Tenía la parte superior de la manga derecha de la camiseta empapada en sangre. Al llegar a un semáforo la retiró y dejó al descubierto dos cortes en el hombro. Eran tan pequeños que, supuso, debían haberlos causado fragmentos de proyectil en vez de disparos directos, quizás una bala rota al estrellarse contra el asfalto. Se palpó la espalda, pero no localizó ningún orificio de salida. Aunque aún podía abrir y cerrar la mano derecha -una buena señal- manejó el volante con la izquierda para no forzarla más de lo debido. Empezó a notar en el hombro un dolor sordo. Era soportable.
Aparcó a varias manzanas de su edificio y hurgó en la bolsa que contenía el equipo de guerra que había dejado en el maletero.
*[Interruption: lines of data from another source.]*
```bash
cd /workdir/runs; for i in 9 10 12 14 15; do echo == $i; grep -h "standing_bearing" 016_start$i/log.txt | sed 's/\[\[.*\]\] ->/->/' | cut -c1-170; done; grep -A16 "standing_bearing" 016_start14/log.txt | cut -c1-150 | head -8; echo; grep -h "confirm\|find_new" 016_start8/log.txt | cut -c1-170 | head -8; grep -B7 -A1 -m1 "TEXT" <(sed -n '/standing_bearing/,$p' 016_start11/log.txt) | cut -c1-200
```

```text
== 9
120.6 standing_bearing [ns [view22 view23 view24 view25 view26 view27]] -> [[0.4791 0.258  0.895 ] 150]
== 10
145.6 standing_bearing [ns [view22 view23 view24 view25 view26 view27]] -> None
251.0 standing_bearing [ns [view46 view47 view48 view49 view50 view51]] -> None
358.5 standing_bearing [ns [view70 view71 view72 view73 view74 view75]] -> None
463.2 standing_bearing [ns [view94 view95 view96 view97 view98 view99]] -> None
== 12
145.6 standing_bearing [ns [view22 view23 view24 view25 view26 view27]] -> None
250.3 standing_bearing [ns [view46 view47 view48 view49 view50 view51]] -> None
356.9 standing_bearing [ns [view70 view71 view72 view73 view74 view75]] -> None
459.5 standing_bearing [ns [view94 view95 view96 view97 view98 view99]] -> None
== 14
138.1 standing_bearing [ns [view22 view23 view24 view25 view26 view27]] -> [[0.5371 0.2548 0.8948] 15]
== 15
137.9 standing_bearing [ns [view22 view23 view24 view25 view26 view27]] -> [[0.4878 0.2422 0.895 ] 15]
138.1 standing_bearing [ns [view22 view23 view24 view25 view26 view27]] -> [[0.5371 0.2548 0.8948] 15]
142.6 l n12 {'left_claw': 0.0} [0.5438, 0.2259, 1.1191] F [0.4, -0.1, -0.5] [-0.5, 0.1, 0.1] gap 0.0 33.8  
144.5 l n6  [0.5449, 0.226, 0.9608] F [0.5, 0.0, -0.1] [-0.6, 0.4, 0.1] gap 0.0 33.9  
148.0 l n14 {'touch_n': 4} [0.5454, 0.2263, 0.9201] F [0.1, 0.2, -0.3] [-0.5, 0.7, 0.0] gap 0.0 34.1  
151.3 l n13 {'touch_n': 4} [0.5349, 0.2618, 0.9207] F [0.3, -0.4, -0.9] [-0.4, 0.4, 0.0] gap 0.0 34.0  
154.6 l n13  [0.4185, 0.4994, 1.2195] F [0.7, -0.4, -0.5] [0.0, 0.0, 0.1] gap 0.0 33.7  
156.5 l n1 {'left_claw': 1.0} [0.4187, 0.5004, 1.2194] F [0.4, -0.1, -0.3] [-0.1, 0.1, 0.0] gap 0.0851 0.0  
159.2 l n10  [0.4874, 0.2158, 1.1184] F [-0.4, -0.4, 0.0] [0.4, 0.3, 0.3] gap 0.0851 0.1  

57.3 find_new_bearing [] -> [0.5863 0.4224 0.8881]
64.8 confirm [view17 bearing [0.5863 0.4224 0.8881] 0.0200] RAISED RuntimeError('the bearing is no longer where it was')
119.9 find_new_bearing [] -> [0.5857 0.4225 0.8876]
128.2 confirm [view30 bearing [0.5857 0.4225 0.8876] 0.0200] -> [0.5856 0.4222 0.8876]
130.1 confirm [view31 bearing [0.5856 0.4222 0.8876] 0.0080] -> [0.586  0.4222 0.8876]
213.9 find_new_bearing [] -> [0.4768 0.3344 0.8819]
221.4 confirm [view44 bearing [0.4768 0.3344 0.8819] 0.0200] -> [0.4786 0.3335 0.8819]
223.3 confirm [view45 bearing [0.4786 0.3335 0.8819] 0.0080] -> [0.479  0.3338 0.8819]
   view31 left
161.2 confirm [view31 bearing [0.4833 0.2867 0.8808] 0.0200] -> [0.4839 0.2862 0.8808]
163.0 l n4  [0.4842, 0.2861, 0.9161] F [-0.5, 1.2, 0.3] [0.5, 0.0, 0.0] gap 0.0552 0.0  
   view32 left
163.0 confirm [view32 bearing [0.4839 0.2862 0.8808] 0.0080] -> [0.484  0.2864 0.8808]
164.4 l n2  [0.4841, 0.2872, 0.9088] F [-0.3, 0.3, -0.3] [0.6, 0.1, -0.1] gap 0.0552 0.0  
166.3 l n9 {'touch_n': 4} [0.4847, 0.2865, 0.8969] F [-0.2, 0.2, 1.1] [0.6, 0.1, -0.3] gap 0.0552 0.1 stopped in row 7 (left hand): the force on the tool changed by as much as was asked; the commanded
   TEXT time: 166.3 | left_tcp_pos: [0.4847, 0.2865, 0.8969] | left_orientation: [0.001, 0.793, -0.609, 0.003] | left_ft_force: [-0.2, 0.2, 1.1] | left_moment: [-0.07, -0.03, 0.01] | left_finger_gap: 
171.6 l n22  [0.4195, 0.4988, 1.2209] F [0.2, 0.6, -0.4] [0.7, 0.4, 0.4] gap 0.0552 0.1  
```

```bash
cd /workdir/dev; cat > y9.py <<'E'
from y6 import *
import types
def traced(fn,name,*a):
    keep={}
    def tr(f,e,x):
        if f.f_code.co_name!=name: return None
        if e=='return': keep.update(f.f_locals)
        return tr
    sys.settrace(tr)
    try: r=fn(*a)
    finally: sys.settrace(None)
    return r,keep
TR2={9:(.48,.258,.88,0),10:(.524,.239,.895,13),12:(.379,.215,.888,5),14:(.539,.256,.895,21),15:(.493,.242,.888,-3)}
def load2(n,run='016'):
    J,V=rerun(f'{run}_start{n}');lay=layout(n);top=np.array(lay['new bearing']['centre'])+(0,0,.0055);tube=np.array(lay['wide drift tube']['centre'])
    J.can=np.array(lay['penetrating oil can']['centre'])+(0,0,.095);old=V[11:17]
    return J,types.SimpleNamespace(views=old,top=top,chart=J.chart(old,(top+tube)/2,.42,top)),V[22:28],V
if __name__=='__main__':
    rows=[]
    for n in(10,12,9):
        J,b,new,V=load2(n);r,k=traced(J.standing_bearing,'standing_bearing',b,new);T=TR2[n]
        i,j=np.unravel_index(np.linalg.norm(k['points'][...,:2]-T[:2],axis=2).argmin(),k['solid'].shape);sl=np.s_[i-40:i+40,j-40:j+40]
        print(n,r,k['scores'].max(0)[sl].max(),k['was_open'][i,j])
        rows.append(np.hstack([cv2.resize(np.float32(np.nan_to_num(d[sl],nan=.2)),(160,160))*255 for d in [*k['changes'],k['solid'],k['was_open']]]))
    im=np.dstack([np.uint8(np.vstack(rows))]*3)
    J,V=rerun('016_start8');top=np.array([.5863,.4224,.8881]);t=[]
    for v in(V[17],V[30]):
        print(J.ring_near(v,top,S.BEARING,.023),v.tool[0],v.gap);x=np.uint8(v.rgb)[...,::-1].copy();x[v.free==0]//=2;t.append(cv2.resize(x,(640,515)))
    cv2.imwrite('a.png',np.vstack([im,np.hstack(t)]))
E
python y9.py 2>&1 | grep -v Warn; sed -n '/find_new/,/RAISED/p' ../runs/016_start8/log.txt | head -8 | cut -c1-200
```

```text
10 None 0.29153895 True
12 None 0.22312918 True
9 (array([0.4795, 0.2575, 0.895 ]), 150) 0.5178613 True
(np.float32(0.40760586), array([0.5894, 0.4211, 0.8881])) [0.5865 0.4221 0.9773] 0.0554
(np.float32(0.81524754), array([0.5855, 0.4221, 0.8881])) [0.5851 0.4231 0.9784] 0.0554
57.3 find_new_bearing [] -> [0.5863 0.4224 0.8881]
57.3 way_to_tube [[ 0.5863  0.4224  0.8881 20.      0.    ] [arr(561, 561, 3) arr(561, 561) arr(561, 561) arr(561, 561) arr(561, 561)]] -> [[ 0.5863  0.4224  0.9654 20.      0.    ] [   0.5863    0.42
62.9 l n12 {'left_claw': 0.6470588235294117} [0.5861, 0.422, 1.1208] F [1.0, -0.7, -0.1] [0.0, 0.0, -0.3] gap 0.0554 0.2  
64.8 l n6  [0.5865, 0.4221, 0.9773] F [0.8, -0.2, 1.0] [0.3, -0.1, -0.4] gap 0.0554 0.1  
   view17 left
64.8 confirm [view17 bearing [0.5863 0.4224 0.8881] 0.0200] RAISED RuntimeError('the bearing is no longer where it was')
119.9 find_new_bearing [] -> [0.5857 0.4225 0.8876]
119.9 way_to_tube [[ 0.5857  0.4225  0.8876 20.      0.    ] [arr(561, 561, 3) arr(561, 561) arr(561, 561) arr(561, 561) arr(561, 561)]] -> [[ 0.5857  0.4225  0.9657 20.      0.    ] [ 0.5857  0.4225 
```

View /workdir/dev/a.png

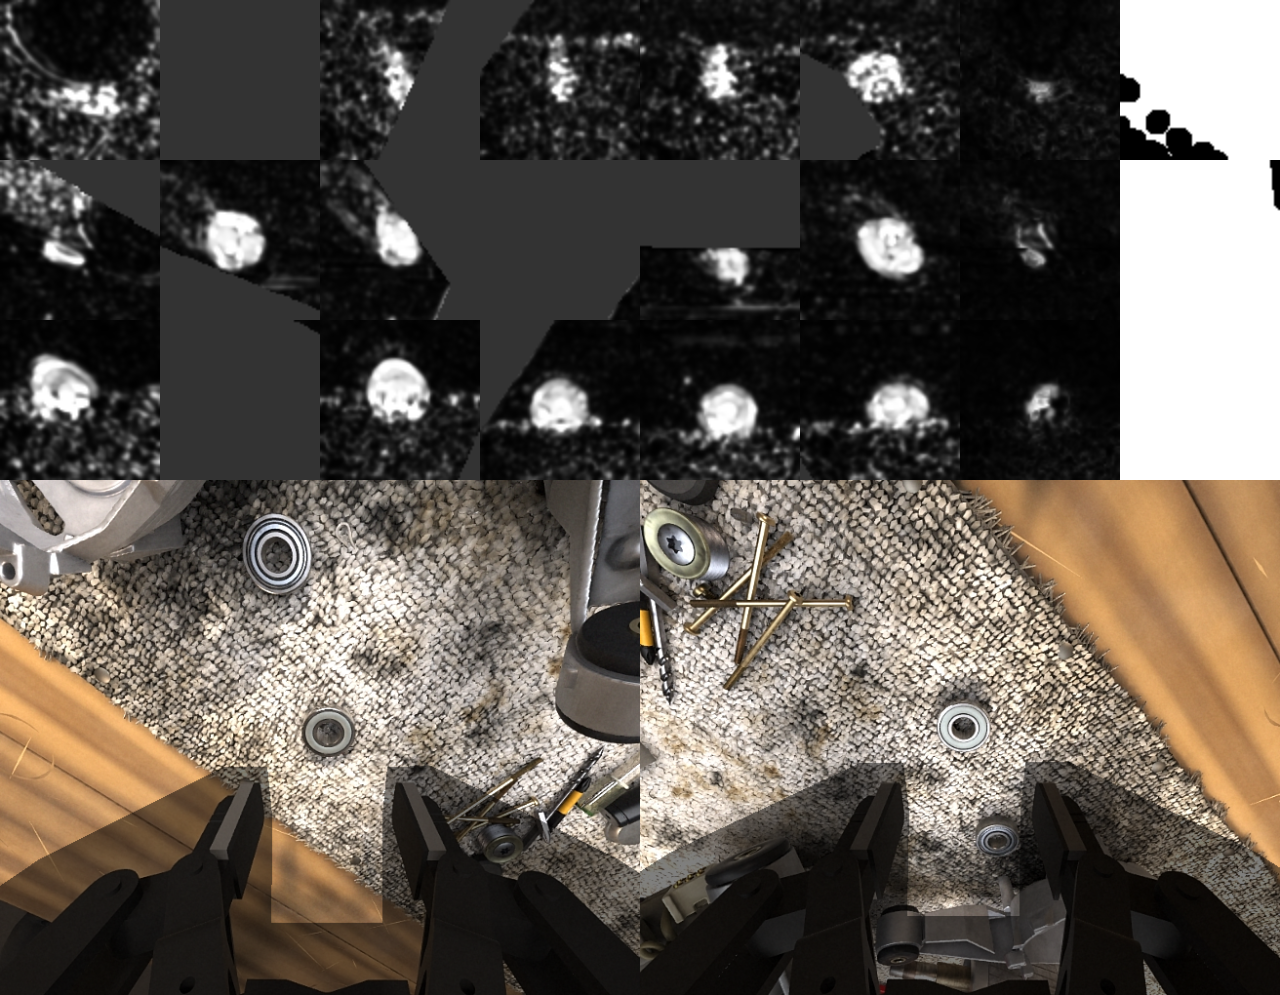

Encontró los artículos de primeros auxilios que necesitaba y los metió en una bolsa de plástico que el antiguo propietario del coche había olvidado en un rincón del maletero.
No disponía de una camiseta limpia ni de nada con lo que disimular la manga ensangrentada, así que echó a andar aprisa, con la cabeza gacha, ceñido al bordillo de la acera. Al cruzar el vestíbulo, oyó la voz de Joshua, pero siguió adelante. Mientras esperaba el ascensor se acercaron unos pasos. Se echó la bolsa al hombro sin poder evitar una mueca de dolor y dejó que las dos capas de plástico ocultaran la herida. El dolor resultante fue atroz, tanto, que hubo de concentrarse para que no le rechinaran los dientes. Se volvió levemente, con buen cuidado de mantener oculta la herida del perfil derecho.
Joshua guardaba la misma distancia que un agente de policía, tenía los brazos cruzados y las palmas abiertas y apretadas contra los bíceps.
– Vaya noticia la que están dando todos los telediarios, ¿eh?
– No los he visto.
– ¿Lo de los Tres Vigilantes?
– Algo he oído en la radio.
A Joshua le cambió la expresión, y dio un paso en sentido lateral para mirar lejos.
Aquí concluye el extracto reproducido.